Mesmo com inúmeras fontes de informação, nada se mostrava suficiente para acabar com o moralismo, com o patriarcalismo, com o machismo e com tantos mais achismos que nos perseguiam. Refletia, agora com um novo lar, sobre essas questões. Definira o moralismo como o comportamento alinhado a um padrão heteronormativo, de aparências, em que ser "comportado" era o valor máximo - ainda que não se soubesse exatamente o que significasse "comportar-se bem". Filosofou que seria essa a crise existente entre o ser e o parecer. Porque, pensava ele, parecer e não ser era algo falso, uma mentira, um reflexo que não correspondia à sua real imagem. Como, então, depois de séculos, milênios de desenvolvimento humano, as pessoas ainda conseguiam viver como se devessem prestar contas de sua vida aos outros? Por que a minha intimidade ainda deveria merecer atenção alheia? Quem sabe os milênios ainda não tenham feito muito na vida das sociedades... Não o muito necessário para viver a intimidade com naturalidade. Ser parte da natureza sem poder viver naturalmente, contraditoriamente...
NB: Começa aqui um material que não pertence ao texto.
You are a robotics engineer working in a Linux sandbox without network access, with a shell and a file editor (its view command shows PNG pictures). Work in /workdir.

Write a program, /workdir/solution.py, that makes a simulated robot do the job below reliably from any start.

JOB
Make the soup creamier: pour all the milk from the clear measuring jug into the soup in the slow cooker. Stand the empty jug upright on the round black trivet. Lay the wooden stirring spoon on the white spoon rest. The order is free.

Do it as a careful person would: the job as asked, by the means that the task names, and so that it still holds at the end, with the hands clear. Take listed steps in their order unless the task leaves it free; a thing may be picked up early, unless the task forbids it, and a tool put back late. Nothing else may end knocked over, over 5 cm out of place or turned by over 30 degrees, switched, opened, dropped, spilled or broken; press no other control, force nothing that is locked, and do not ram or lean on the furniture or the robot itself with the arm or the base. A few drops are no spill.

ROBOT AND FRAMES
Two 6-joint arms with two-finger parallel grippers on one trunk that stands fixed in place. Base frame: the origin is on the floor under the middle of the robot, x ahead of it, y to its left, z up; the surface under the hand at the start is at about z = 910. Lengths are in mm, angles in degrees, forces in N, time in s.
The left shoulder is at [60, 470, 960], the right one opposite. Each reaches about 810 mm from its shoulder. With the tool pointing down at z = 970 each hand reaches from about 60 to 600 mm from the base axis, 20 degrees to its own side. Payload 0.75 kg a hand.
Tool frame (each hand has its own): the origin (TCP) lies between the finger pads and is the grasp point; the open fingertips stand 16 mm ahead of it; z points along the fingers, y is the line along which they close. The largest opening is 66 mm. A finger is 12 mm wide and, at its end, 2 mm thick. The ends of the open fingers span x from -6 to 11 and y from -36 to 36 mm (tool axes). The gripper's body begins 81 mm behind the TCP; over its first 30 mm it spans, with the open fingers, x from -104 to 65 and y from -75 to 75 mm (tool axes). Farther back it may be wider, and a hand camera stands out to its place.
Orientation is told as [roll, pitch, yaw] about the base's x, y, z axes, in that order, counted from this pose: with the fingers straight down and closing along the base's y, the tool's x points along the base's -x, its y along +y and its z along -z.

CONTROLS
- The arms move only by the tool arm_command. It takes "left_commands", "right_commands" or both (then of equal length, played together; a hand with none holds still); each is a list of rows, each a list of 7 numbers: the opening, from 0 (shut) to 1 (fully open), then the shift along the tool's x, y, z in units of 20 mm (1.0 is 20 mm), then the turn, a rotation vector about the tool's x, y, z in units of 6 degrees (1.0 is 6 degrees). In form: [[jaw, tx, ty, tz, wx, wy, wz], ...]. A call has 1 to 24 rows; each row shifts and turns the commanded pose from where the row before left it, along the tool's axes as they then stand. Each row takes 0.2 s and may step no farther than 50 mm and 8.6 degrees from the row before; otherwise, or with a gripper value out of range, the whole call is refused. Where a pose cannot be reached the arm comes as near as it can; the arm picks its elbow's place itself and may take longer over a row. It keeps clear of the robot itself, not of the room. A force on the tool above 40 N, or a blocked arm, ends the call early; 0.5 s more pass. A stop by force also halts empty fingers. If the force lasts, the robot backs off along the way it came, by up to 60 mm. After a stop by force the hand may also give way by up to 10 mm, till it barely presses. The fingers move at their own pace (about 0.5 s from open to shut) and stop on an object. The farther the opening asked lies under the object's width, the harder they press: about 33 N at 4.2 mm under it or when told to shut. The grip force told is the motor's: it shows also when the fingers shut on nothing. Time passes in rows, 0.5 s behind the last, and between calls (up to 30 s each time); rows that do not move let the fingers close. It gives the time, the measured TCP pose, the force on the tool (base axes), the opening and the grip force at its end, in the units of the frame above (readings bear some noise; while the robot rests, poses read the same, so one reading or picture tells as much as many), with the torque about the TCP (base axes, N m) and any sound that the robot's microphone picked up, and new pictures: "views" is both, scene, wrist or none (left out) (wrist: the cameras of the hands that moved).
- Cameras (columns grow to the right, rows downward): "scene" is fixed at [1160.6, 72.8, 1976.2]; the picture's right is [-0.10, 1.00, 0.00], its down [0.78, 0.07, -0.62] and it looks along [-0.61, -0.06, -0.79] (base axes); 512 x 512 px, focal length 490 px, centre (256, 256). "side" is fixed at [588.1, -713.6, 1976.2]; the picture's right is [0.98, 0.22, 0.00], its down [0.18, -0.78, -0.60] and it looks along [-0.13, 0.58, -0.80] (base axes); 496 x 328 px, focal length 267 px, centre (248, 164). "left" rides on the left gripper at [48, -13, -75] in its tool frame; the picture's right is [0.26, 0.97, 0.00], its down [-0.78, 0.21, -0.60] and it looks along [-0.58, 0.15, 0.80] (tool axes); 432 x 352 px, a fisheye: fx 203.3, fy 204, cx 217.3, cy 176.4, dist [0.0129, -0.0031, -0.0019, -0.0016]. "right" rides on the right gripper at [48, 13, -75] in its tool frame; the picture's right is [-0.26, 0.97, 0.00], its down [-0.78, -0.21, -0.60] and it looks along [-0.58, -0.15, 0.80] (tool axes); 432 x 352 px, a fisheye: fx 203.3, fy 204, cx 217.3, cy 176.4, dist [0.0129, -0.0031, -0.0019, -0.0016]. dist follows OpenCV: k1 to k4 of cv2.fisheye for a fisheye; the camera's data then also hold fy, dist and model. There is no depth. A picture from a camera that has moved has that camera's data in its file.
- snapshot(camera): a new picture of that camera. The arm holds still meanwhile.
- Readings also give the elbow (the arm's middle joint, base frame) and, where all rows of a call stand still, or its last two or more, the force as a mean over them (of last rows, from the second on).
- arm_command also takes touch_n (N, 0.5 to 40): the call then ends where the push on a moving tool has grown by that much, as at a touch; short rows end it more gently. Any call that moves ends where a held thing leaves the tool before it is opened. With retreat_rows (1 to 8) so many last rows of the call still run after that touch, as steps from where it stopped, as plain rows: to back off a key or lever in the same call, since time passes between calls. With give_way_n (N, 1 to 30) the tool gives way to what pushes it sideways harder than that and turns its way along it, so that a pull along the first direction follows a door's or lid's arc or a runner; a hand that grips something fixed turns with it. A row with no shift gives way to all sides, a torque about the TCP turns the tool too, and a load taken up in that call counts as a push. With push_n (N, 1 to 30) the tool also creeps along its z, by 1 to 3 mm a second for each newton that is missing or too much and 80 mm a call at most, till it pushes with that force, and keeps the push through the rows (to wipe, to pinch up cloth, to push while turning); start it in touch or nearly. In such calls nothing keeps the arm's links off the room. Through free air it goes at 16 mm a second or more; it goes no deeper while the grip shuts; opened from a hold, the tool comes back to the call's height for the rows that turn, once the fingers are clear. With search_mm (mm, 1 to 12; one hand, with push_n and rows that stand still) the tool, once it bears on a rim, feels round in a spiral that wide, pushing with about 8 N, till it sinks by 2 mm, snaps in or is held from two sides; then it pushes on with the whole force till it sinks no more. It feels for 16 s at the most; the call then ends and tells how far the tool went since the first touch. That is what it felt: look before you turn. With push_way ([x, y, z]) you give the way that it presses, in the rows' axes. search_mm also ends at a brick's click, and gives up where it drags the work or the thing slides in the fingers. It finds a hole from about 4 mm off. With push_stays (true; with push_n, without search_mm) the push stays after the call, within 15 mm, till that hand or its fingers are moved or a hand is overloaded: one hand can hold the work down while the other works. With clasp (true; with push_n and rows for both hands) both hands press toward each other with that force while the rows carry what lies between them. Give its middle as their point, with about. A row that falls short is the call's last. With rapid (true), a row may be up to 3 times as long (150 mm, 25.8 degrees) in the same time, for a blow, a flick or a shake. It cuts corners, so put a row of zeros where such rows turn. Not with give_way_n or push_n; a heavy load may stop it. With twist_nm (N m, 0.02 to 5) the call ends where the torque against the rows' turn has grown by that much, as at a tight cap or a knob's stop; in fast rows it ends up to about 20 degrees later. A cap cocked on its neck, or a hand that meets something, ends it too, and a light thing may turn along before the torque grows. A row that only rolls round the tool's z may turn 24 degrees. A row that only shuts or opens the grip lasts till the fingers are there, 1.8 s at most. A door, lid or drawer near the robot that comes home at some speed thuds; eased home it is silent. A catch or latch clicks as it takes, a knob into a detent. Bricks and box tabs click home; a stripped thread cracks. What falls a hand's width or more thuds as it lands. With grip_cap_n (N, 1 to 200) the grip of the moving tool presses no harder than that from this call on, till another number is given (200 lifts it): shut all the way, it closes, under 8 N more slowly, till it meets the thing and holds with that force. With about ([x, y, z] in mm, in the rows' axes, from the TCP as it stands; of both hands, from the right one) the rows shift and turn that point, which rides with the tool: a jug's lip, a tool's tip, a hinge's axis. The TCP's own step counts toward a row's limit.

Viver sobre mentiras tinha se tornado sua especialidade ao longo dos anos e, mesmo sabendo que havia uma chance de sua base desmoronar, seguia lutando um dia por vez. Uma forma de não enlouquecer ao tentar se esconder. Durante muito tempo conseguiu. A única memória totalmente feliz que tinha de si resumia-se a um momento: o banho. Ao entrar no banheiro, despir-se e tomar banho, via-se nu, em todos os sentidos possíveis para alguém que se escondia. Não se camuflava de si, ainda mais sob a água, num momento tão íntimo, em que se tocava, se via, se sentia. Tomar banho convertera-se, com o tempo, na hora mais prazerosa de sua vida, menos pelo fato de se lavar do que pela experiência de se ver sem mentiras, embora sentir a água deslizando por seu corpo lhe garantisse um pouco de dignidade ao se lavar e se livrar da aparência que deveria encarnar. A nudez se mostrava reveladora, por mais óbvio que pensar isso fosse, e lhe era libertador em um sentido maior do que para as outras pessoas. 

O ponto em que se encontrava não era o de partida, porque já dera início na jornada só, nem o de chegada, porque ainda não terminara a vida. Encontrava-se no percurso das concretizações, nas ideias que seriam sua realidade a partir daquela nova direção. Caminhava numa solidão que, embora parecesse triste, era a possível naquele inverno, mas era também a necessária para vencer o sofrimento da exclusão do amor - aquele que se convertera em desprezo por quem sempre dava a proteção - pela sua família. Tornara-se ex-familiar, sem o direito de pai nem mãe, mas ainda restava algum amor próprio suficiente para não se converter num ex-ser humano; afinal, os selvagens que o criaram agora o abandonaram, com o discurso torto de que se tornara uma criatura diferente. A mudança, pensava, inexorável e universal, era comum a todos: fisicamente, ao envelhecermos; intelectualmente, ao vivenciarmos o dia a dia. Concluíra que realmente era uma pessoa diferente, porque aprendia a todo tempo com o viver no sofrimento da diferença, enquanto seus ex-familiares eram eles mesmos a estátua da moral, da hipocrisia e do alijamento do ser humano daquilo que significava de fato "ser humano"...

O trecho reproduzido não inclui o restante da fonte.